J'aimerais vivre ma vie comme je l'entends, mais je suis mexicain, et mi familia est toujours là pour me guider, quoi que je fasse, que ça me plaise ou non. Enfin, « guider », c'est rien de le dire. « Dicter ma conduite » plutôt.
Mi'amá ne m'a pas demandé si j'avais envie de quitter le Mexique et d'aller vivre avec mon frère Alex au Colorado pour y faire ma terminale. Elle a décidé de me renvoyer en Amériques « pour mon bien », selon sa formule. Comme le reste de mi familia l'a soutenue, l'affaire était réglée.

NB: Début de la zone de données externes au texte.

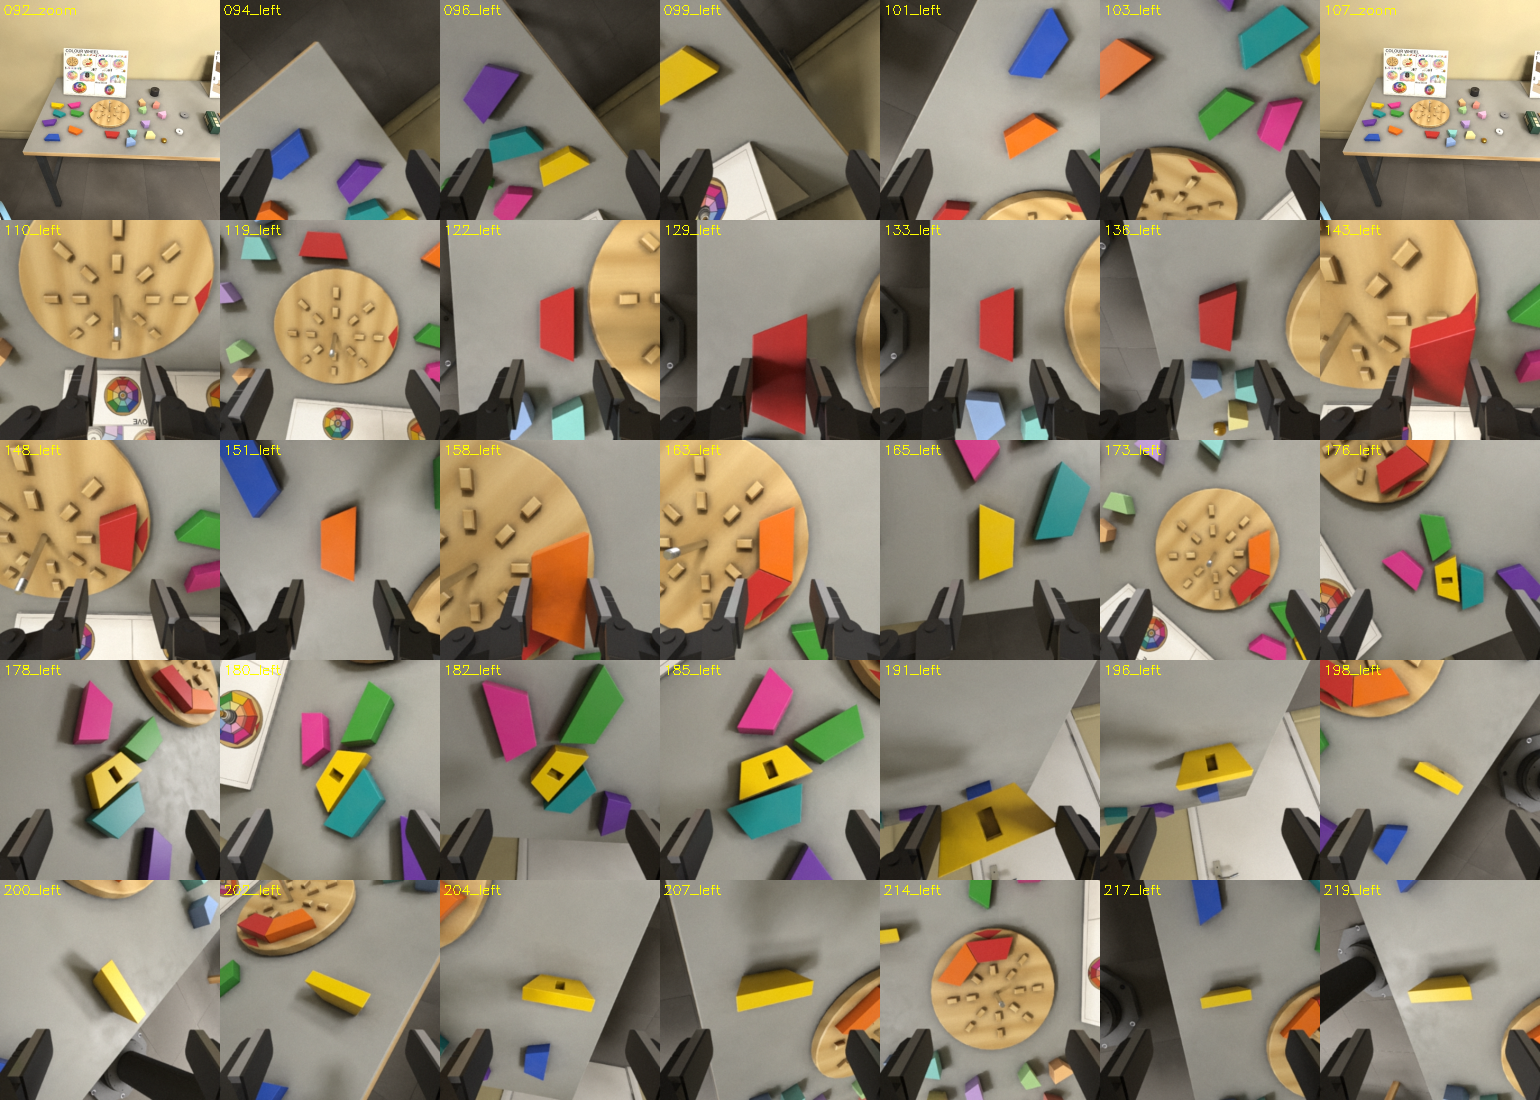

Croient-ils vraiment que de m'expédier aux US m'évitera de finir six pieds sous terre ou derrière les barreaux ? Depuis que je me suis fait vier de la raffinerie de sucre, il y a deux mois, j'ai vécu la vida loca. Il n'y a pas de raison que ça change.
Je jette un coup d'œil par le hublot. L'avion survole des pics enneigés. Les Rocheuses. Je suis loin d'Atencingo, ça c'est sûr... et je ne suis pas non plus dans la banlieue de Chicago, où j'ai grandi, jusqu'à ce que Mi'amá nous oblige à plier bagages pour déménager au Mexique. J'étais en seconde à l'époque.
À peine l'avion posé, les autres passagers se bousculent pour sortir. Je patiente un peu, le temps de me faire à la situation. Ça fait presque deux ans que je n'ai pas vu mon frère. Putain, je ne suis même pas sûr d'avoir envie de le revoir !
L'avion s'est presque vidé. Je ne peux plus me débiner. J'attrape mon sac à dos et je suis les flèches indiquant la livraison des bagages. Au moment de sortir du terminal, j'aperçois mon frangin, Alex, qui m'attend derrière la barrière. Je pensais ne pas le reconnaître ou avoir l'impression d'être face à un étranger, mais pas d'erreur possible. Son visage m'est aussi familier que le mien. J'éprouve une certaine satisfaction en constatant que je suis plus grand que lui maintenant, sachant que je n'ai plus rien à voir avec le gamin maigrichon qu'il a laissé derrière lui.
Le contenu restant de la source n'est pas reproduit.